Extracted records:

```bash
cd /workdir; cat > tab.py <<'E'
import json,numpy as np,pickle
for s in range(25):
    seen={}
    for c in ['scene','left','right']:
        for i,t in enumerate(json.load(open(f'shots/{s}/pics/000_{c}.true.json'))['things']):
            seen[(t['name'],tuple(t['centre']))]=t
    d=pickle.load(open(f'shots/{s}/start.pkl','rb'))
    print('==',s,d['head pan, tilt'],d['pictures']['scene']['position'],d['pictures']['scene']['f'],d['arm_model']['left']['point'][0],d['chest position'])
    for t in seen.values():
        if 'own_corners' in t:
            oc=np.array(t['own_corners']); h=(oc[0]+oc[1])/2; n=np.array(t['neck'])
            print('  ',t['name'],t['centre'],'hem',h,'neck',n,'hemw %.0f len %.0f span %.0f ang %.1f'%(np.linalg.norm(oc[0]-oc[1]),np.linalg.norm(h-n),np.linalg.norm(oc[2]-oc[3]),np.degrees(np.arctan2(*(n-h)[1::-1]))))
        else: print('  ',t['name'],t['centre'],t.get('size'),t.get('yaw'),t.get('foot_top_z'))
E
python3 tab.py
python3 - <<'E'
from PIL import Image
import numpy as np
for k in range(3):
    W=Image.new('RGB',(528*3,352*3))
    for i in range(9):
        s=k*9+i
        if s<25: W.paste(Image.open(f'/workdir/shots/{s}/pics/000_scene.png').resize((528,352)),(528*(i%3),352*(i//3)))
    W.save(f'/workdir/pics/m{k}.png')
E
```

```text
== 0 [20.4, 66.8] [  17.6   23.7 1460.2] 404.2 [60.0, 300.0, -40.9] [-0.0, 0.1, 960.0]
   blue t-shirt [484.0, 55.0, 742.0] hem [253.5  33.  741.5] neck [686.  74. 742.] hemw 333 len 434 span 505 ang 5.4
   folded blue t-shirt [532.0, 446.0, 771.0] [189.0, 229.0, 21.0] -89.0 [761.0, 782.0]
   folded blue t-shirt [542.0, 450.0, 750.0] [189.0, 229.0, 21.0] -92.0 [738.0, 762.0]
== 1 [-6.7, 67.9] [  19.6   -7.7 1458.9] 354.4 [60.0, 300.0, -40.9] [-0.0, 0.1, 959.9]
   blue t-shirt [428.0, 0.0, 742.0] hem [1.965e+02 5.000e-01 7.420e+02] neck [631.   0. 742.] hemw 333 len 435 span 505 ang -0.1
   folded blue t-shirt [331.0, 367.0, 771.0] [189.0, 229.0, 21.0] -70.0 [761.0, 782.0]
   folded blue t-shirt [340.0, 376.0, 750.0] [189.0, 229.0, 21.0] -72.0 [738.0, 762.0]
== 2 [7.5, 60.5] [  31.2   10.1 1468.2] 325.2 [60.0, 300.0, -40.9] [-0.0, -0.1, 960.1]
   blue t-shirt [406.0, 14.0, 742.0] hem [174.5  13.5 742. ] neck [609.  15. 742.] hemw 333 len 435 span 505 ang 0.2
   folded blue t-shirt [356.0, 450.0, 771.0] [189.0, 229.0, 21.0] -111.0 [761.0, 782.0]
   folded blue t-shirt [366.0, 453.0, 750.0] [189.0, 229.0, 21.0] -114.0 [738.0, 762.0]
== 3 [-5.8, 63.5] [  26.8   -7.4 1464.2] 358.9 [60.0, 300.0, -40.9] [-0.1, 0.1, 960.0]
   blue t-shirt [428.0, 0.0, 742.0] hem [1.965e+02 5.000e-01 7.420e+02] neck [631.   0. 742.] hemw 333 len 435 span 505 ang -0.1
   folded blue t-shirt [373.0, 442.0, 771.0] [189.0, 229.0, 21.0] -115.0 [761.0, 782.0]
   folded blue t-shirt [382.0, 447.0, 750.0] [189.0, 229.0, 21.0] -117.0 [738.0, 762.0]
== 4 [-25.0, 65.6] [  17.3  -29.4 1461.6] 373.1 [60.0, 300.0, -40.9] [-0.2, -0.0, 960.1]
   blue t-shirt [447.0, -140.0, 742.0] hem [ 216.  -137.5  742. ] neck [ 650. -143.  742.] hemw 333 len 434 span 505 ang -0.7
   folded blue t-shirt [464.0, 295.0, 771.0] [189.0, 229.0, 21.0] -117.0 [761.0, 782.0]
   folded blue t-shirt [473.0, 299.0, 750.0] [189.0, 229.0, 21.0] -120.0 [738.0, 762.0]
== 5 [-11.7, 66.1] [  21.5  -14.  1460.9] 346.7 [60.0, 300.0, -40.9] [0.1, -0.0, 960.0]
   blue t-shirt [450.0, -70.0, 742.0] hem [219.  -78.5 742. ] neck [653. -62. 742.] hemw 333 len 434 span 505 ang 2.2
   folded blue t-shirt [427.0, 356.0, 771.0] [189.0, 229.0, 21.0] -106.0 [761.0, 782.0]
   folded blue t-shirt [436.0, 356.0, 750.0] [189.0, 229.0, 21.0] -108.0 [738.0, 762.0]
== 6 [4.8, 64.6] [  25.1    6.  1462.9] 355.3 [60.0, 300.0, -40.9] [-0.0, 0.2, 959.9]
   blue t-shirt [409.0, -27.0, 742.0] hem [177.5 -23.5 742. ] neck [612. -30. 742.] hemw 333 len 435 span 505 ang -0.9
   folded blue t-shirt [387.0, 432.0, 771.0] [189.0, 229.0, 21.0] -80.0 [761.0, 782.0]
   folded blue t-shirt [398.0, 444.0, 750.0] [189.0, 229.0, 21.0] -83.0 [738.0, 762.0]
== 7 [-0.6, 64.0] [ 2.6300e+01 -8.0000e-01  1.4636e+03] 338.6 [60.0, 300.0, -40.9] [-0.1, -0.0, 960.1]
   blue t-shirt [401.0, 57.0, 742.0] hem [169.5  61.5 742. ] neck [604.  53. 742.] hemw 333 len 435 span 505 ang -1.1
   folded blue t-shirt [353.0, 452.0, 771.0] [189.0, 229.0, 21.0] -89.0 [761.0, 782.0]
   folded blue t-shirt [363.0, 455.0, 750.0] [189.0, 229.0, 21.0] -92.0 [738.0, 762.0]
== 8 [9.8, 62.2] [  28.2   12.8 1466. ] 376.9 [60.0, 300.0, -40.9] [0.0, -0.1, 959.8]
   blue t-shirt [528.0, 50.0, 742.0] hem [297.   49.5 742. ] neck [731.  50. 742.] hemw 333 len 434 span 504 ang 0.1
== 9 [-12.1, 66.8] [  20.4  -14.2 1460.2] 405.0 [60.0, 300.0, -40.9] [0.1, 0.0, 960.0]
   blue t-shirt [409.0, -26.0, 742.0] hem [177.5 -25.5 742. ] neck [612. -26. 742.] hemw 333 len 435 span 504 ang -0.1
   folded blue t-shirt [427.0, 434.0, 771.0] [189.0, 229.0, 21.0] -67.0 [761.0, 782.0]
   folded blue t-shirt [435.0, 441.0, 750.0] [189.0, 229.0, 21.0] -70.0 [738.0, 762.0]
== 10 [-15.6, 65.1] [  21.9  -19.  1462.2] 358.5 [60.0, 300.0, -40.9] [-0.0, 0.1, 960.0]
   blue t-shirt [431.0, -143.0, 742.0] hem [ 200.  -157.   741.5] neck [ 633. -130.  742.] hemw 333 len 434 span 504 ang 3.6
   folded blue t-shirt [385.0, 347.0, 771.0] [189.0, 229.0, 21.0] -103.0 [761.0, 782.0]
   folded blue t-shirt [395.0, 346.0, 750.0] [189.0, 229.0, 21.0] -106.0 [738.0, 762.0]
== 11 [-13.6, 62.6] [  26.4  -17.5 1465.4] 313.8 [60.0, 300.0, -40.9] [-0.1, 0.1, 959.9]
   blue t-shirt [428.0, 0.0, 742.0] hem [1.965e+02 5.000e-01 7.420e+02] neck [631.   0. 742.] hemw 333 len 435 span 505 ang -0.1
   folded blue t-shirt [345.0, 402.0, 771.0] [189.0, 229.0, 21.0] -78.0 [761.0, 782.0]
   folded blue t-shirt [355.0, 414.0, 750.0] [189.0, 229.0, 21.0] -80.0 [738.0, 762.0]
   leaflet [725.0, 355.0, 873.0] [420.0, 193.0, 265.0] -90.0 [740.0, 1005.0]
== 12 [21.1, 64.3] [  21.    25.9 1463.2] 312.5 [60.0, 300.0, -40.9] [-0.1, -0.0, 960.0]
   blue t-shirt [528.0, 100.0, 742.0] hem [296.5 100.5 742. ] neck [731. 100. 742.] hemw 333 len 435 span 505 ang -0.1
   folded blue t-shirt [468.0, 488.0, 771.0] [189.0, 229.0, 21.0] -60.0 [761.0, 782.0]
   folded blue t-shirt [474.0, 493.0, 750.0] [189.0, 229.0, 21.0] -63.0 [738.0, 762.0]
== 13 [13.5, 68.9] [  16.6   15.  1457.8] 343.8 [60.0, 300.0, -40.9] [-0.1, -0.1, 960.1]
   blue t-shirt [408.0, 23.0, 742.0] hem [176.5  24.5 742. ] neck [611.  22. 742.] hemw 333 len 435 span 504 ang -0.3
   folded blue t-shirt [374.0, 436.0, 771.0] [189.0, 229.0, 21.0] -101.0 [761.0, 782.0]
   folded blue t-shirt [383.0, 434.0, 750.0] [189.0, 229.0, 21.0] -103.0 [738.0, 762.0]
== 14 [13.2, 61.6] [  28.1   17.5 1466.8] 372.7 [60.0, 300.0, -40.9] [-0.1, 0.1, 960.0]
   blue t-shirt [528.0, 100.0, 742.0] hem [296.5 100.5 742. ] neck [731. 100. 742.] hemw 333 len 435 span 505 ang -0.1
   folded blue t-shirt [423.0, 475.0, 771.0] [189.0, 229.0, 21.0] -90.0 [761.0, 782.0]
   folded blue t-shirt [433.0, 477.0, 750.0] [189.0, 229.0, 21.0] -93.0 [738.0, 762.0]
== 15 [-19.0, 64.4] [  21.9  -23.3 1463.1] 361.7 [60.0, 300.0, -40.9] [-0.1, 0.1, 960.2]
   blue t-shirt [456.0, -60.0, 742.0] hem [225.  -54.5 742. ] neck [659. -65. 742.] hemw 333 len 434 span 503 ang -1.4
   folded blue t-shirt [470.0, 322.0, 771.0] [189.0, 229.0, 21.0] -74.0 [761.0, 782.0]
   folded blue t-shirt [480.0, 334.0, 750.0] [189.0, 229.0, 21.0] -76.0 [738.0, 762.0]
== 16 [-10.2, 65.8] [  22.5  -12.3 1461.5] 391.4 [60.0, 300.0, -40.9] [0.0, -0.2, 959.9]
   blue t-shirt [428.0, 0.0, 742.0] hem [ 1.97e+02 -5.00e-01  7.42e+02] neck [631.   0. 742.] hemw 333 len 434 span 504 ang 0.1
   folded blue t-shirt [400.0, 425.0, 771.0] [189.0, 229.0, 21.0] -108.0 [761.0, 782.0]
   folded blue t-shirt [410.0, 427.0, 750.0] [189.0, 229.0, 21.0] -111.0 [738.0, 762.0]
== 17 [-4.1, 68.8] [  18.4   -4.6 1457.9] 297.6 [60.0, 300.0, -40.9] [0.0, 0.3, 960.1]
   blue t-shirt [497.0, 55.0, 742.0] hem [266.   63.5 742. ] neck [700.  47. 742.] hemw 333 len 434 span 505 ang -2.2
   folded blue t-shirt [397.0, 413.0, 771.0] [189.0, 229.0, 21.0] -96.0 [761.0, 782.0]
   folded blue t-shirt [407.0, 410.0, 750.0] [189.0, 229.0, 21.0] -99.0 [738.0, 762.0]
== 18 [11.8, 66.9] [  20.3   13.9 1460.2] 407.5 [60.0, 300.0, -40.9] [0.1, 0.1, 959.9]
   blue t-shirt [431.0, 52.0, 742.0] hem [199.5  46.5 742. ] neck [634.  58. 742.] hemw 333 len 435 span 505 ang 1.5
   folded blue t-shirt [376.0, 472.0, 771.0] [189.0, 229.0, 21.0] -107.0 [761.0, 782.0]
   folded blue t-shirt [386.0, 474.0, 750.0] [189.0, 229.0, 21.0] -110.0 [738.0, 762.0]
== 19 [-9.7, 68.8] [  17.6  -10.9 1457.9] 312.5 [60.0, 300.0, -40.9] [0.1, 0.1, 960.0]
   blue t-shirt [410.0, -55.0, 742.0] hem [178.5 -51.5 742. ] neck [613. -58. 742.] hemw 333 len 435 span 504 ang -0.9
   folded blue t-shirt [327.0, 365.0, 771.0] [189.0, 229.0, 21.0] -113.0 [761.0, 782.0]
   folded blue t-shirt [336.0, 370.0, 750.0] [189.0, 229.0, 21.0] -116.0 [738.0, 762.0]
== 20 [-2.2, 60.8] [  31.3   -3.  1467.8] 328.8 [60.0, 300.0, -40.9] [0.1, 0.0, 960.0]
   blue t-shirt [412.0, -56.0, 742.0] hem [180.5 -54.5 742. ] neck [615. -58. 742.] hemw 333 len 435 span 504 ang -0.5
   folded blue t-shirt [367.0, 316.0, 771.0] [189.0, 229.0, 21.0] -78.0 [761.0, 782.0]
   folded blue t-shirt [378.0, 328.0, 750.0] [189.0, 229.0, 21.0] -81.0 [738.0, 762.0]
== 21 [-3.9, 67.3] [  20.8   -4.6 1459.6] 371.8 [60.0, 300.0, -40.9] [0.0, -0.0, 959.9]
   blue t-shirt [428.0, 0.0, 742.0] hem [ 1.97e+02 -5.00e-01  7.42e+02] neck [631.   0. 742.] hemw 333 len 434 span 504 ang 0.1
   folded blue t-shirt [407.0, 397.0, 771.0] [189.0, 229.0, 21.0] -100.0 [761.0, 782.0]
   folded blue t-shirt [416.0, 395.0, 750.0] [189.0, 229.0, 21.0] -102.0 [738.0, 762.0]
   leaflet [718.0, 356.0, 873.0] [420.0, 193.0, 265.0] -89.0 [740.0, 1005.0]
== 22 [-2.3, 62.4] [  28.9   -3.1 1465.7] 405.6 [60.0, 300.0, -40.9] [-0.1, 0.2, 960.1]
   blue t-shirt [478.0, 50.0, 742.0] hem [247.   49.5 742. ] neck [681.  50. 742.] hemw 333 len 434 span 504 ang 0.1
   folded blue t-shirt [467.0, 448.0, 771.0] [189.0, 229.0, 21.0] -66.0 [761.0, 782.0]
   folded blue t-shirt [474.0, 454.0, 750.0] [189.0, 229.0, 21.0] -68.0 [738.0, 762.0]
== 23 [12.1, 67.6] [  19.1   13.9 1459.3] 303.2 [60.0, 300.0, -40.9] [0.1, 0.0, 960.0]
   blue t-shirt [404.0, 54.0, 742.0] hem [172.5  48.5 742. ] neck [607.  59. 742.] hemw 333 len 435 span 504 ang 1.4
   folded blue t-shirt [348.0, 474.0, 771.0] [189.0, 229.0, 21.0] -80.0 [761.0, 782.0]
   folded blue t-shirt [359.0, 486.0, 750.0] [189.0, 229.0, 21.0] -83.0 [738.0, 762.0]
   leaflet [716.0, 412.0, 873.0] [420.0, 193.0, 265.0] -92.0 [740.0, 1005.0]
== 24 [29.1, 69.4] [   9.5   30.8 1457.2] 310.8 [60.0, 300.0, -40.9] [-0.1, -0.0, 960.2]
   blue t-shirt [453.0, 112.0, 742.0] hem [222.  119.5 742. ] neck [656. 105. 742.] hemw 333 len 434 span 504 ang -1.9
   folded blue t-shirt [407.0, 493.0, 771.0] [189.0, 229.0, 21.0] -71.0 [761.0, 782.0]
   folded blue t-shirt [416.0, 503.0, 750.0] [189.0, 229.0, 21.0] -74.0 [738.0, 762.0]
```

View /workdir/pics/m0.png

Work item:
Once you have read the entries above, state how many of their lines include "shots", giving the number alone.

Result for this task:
3